Align AI Use Cases with Strategic Priorities
Identify and implement AI use cases that directly support your organization’s strategic goals. Consider the board’s priorities—such as increasing customer lifetime value (CLTV), rural expansion, or enhancing risk management. Choose AI applications that drive these outcomes. For example, integrating GenAI with predictive AI can advance robo-investing platforms with enhanced insights and interactive dashboards. Similarly, AI-driven digital workflows can streamline customer service, reducing costs and improving experiences. Ensure these applications align with both current and future AI advancements for maximum impact.
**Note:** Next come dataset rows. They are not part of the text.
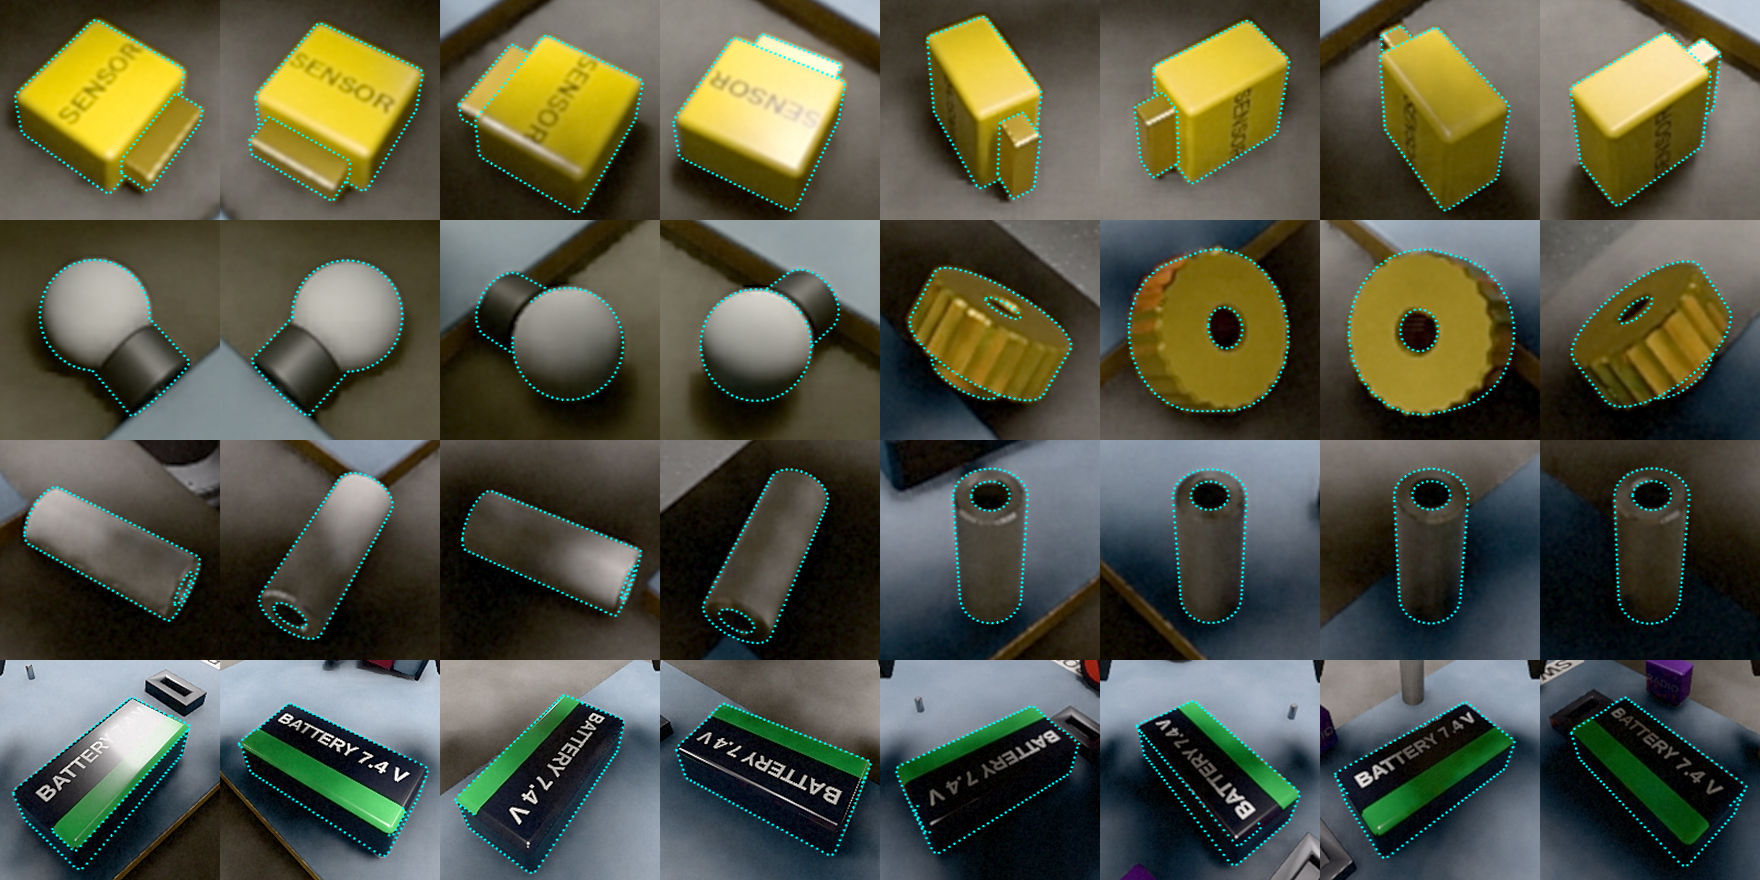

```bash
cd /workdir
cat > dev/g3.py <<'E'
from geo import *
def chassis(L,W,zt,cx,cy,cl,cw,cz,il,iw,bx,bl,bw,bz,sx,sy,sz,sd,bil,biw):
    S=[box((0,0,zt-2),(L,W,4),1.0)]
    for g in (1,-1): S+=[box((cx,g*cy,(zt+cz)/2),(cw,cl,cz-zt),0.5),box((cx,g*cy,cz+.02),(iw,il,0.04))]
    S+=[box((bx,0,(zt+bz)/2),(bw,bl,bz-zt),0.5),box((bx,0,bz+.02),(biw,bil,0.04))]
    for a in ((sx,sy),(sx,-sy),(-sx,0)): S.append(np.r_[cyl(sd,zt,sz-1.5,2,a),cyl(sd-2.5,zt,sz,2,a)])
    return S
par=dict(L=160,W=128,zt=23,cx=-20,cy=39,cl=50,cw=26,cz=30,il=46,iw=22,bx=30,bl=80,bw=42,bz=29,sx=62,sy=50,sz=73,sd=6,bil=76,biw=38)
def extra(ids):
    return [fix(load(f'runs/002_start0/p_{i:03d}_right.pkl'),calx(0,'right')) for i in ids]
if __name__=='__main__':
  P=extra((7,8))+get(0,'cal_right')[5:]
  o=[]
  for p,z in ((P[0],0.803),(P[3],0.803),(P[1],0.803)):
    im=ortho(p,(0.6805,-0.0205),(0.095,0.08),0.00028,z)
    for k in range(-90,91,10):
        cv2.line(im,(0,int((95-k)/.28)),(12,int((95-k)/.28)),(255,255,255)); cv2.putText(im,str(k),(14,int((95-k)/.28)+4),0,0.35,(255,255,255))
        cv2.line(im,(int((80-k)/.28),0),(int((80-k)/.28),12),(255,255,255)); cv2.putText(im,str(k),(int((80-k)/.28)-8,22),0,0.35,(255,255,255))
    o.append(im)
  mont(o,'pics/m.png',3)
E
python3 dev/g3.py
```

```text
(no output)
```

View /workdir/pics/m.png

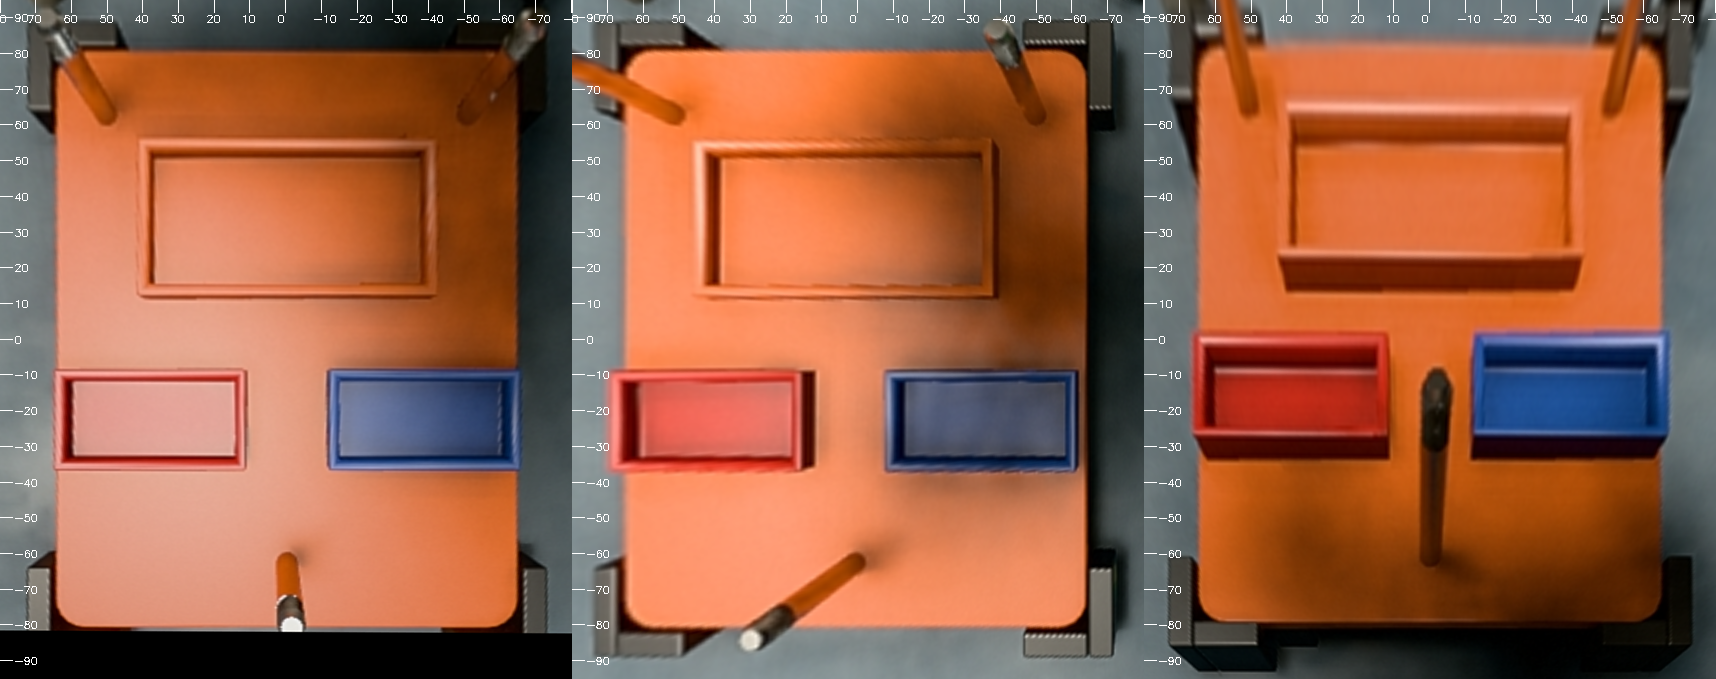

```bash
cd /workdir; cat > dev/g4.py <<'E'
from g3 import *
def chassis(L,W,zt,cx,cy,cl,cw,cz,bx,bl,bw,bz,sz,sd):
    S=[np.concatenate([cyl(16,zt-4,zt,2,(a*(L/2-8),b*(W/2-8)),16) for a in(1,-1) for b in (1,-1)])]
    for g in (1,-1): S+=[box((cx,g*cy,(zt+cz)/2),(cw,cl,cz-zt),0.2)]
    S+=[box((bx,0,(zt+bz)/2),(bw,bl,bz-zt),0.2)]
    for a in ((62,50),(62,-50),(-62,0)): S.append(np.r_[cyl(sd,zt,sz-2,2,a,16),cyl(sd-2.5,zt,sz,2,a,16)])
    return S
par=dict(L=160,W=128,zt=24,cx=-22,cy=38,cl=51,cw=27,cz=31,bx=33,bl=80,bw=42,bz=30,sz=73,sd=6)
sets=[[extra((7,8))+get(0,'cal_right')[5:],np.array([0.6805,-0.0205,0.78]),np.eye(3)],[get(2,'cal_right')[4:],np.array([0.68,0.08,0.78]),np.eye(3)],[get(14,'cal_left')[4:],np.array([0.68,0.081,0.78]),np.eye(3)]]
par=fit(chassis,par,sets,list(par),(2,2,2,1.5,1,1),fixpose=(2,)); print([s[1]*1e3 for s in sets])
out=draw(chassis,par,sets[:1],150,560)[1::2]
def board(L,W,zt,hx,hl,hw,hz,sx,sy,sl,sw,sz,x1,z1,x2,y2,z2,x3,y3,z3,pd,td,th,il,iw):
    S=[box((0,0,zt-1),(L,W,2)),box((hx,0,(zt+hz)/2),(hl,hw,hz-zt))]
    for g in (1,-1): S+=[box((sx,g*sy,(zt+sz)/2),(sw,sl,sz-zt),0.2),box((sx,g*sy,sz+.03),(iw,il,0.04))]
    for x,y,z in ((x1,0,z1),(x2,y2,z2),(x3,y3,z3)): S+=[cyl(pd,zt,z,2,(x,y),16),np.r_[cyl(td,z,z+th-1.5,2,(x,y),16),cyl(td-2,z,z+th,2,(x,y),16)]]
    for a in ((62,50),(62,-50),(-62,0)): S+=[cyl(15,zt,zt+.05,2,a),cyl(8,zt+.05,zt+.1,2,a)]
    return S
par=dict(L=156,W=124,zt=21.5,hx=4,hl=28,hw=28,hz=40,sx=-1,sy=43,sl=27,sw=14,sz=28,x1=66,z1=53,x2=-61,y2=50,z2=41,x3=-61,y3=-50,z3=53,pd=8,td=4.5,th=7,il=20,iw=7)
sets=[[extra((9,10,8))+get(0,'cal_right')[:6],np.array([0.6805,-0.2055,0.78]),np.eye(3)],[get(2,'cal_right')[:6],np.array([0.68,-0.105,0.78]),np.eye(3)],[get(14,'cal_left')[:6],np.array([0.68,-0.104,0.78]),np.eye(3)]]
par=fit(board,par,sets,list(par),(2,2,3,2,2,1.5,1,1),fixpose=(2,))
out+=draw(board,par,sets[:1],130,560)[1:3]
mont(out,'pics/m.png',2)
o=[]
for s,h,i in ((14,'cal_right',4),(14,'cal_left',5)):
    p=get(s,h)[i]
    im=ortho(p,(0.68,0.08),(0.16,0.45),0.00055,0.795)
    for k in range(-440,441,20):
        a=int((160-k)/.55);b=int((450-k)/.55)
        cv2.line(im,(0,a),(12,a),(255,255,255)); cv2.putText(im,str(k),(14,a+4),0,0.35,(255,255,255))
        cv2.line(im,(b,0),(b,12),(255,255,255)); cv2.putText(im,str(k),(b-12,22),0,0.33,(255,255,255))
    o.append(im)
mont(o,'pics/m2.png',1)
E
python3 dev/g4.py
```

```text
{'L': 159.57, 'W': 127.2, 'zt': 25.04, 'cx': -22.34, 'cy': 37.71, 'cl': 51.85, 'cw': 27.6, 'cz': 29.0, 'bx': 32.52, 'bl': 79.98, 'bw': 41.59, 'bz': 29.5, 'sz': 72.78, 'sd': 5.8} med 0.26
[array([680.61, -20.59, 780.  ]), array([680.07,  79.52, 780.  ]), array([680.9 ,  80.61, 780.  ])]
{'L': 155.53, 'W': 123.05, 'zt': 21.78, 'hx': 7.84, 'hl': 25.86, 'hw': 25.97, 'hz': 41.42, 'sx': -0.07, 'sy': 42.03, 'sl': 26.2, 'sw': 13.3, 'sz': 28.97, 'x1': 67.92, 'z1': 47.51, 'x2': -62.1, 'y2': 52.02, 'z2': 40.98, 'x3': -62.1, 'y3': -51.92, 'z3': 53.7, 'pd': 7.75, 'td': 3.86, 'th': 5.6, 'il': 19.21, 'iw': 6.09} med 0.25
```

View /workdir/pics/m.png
Use a Platform Orientation to Accelerate Deployment and Avoid Customization Pitfalls
Adopting a platform-based approach offers significant benefits over bespoke solutions. A unified AI platform provides built-in data privacy features, streamlined data curation, guardrails, and domain specific large language models (LLMs), eliminating the need for scarce skills in data engineering, model training, and AI operations. This approach avoids the brittleness and complexity of fragmented systems, which require extensive integration, maintenance, and risk management. By leveraging an enterprise ready platform, organizations accelerate time to market for AI solutions, as the platform’s pre-trained models and integrated workflows are already optimized for immediate use. This not only reduces technology debt and avoids costly, backlogged infrastructure, but also ensures scalable, accurate AI applications, leading to more efficient and reliable deployment.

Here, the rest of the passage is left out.